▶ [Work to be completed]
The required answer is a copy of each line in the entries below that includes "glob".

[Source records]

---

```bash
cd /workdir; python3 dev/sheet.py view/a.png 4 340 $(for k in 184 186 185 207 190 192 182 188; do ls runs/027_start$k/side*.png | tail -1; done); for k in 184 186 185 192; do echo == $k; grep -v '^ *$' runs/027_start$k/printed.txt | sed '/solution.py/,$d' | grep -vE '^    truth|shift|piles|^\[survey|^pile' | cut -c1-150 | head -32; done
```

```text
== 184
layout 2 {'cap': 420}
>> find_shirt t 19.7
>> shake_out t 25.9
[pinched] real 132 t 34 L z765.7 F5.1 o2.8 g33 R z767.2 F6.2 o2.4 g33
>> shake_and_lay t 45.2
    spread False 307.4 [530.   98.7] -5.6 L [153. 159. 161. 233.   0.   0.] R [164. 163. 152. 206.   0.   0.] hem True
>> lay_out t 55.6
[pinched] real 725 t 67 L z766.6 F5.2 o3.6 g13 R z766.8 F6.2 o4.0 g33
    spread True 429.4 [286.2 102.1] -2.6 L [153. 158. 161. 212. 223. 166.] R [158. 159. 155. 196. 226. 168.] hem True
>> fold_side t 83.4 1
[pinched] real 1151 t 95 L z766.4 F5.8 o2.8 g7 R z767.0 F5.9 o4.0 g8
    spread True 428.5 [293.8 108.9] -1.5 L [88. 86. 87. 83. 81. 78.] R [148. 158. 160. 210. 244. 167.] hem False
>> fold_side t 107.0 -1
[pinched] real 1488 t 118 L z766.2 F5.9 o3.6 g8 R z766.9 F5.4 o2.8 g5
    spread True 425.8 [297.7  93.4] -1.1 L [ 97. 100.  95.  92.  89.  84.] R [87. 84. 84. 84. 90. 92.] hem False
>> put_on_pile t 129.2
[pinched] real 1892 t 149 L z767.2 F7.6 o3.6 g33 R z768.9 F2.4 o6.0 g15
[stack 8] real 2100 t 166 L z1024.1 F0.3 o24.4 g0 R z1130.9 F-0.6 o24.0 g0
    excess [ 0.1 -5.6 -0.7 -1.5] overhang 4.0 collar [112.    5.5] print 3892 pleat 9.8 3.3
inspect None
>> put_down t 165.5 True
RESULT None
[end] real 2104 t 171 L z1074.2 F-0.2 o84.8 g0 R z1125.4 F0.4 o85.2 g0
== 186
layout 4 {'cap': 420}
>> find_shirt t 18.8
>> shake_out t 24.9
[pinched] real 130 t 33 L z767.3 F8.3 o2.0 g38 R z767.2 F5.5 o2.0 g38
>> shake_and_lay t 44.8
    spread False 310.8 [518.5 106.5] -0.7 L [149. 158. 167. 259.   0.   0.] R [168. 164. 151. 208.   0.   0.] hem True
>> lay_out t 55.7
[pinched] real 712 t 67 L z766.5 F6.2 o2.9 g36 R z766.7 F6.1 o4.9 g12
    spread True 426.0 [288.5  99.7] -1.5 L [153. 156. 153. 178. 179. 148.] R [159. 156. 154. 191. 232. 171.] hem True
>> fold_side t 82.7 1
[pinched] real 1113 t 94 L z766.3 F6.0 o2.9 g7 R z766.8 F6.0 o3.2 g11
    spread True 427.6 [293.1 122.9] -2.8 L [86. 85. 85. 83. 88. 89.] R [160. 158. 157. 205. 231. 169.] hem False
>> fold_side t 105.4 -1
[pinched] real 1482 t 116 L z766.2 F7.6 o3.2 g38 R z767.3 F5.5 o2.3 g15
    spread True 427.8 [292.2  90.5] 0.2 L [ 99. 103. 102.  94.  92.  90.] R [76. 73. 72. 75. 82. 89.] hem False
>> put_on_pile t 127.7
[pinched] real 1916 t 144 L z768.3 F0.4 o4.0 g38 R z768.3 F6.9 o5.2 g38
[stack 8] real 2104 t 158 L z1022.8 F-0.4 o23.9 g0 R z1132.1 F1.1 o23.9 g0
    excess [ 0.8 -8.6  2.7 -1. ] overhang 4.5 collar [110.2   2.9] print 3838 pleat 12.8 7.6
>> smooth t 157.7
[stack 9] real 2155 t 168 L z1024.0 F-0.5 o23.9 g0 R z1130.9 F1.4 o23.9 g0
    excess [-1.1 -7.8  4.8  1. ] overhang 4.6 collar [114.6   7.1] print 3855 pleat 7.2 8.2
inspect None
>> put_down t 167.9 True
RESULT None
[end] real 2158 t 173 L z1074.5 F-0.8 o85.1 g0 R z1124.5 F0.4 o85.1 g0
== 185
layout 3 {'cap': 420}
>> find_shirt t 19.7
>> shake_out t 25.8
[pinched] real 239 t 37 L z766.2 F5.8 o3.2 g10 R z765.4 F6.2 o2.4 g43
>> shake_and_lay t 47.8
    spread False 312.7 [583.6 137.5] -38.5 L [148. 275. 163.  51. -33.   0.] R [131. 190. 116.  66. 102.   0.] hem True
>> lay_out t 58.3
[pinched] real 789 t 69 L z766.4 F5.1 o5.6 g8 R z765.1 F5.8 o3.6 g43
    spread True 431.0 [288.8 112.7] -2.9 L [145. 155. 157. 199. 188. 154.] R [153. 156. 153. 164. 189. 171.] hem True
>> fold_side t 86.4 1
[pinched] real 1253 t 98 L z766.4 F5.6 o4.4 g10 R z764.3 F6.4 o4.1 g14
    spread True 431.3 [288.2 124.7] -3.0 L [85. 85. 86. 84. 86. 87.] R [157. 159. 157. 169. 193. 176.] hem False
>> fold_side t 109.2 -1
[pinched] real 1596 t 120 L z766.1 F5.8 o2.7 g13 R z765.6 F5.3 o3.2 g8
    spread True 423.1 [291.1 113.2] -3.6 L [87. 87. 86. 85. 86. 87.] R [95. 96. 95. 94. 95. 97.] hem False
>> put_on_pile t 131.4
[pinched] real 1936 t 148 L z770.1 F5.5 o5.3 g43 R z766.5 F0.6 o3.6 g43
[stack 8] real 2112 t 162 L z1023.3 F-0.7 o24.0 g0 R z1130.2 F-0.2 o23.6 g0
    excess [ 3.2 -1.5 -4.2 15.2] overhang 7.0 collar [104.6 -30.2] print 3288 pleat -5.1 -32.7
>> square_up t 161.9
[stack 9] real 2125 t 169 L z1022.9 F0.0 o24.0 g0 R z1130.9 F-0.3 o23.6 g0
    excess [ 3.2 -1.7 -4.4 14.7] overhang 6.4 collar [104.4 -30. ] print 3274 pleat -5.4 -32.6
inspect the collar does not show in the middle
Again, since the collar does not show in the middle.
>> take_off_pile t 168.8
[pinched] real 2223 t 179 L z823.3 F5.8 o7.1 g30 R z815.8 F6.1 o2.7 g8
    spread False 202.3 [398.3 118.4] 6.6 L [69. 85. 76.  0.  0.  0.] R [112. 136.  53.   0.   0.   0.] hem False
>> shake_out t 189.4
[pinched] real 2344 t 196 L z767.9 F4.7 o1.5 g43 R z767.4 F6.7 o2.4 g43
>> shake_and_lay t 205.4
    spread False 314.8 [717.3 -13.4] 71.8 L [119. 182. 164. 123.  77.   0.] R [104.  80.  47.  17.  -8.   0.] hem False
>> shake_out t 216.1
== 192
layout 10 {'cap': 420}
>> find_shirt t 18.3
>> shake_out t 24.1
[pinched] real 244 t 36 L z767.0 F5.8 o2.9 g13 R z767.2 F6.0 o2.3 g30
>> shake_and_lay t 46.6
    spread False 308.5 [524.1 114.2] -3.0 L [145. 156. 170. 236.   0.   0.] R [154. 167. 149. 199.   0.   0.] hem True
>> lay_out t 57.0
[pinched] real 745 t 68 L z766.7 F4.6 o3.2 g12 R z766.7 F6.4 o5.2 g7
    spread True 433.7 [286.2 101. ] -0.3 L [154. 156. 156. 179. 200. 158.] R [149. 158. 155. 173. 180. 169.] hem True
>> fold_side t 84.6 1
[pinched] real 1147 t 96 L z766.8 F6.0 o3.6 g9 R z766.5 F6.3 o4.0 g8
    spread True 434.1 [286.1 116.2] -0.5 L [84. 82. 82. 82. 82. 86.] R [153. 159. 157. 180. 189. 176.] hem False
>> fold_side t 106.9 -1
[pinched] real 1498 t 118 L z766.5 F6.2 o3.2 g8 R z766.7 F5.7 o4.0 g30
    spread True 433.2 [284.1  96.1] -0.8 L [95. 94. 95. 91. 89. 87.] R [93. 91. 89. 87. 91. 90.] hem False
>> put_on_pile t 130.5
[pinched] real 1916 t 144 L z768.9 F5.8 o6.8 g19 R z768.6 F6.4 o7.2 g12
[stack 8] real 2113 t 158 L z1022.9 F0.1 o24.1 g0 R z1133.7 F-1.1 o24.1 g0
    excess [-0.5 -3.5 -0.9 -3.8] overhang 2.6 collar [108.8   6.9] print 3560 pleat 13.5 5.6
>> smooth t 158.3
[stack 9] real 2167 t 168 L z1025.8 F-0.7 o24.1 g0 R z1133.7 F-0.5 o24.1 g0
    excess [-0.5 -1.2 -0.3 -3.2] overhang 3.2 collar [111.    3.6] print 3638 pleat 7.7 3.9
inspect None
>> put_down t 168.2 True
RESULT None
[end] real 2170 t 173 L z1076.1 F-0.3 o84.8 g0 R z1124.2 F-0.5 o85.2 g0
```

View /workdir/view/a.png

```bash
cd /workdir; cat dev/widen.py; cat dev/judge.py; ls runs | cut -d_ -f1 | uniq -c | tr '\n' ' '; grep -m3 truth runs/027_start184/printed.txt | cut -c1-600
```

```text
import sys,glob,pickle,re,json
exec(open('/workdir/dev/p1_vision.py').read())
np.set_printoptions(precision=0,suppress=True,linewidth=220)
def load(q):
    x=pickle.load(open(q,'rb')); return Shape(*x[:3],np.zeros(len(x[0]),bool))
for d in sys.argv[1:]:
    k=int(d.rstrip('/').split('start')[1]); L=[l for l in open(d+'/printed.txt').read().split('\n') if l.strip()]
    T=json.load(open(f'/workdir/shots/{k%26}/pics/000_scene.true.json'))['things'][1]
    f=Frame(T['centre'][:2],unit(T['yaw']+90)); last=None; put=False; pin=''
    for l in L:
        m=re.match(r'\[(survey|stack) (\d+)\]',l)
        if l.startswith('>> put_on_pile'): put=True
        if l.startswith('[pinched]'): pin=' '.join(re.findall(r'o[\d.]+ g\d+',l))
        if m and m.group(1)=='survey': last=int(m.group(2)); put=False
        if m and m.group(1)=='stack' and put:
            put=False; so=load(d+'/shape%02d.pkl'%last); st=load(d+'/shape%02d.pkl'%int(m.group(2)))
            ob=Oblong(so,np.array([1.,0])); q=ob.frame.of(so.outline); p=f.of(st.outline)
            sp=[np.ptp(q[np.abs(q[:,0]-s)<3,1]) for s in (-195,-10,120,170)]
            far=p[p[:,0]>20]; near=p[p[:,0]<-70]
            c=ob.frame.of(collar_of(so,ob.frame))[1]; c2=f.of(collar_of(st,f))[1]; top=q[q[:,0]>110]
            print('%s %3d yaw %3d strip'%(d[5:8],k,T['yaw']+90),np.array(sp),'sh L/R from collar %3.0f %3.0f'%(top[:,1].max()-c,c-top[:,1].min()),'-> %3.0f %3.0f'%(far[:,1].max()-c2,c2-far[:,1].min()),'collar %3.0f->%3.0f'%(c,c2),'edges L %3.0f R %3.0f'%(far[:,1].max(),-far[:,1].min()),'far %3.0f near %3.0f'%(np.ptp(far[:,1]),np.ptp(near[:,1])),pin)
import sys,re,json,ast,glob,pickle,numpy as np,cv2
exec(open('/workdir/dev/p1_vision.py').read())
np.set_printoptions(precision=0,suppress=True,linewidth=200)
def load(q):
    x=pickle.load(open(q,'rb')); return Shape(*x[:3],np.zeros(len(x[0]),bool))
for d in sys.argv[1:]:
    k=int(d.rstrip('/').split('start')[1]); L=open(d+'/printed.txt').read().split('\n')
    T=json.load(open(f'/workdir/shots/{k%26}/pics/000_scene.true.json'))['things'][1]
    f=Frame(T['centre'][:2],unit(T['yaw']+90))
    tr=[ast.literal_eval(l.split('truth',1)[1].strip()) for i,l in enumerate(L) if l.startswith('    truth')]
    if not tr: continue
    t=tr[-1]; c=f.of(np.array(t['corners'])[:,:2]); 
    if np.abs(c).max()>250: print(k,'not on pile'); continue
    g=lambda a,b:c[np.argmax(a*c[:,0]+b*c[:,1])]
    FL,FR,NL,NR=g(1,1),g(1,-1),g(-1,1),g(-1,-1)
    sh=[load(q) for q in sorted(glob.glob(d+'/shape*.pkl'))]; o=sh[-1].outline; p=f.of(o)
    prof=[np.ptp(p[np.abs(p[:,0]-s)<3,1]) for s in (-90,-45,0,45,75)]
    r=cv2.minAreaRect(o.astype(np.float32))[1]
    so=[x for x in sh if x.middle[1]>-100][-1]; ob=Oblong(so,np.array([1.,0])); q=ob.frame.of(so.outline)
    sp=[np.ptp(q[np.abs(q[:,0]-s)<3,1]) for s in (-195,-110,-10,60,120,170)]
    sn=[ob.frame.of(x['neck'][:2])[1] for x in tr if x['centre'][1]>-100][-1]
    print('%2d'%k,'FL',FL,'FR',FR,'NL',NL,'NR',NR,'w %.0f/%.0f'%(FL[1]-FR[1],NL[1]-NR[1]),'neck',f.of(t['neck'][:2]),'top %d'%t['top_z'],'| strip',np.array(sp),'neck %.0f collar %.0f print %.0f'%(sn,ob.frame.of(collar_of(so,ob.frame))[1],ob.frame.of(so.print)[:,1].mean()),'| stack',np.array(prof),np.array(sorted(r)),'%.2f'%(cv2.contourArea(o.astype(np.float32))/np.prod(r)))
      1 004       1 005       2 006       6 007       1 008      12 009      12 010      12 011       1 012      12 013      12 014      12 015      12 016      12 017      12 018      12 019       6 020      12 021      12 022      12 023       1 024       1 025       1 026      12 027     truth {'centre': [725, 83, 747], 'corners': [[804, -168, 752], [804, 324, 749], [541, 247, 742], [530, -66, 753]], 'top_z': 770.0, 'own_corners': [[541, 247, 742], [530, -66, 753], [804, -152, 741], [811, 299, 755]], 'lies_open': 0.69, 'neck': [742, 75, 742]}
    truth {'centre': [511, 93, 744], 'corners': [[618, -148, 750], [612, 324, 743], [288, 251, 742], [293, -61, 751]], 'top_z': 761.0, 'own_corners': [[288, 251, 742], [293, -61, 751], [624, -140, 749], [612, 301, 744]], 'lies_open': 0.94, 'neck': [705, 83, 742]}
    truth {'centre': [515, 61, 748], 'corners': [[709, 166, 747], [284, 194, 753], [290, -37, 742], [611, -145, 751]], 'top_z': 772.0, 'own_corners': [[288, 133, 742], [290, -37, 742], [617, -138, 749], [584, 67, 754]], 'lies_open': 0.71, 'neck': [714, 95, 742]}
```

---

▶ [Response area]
import sys,glob,pickle,re,json
import sys,re,json,ast,glob,pickle,numpy as np,cv2
    sh=[load(q) for q in sorted(glob.glob(d+'/shape*.pkl'))]; o=sh[-1].outline; p=f.of(o)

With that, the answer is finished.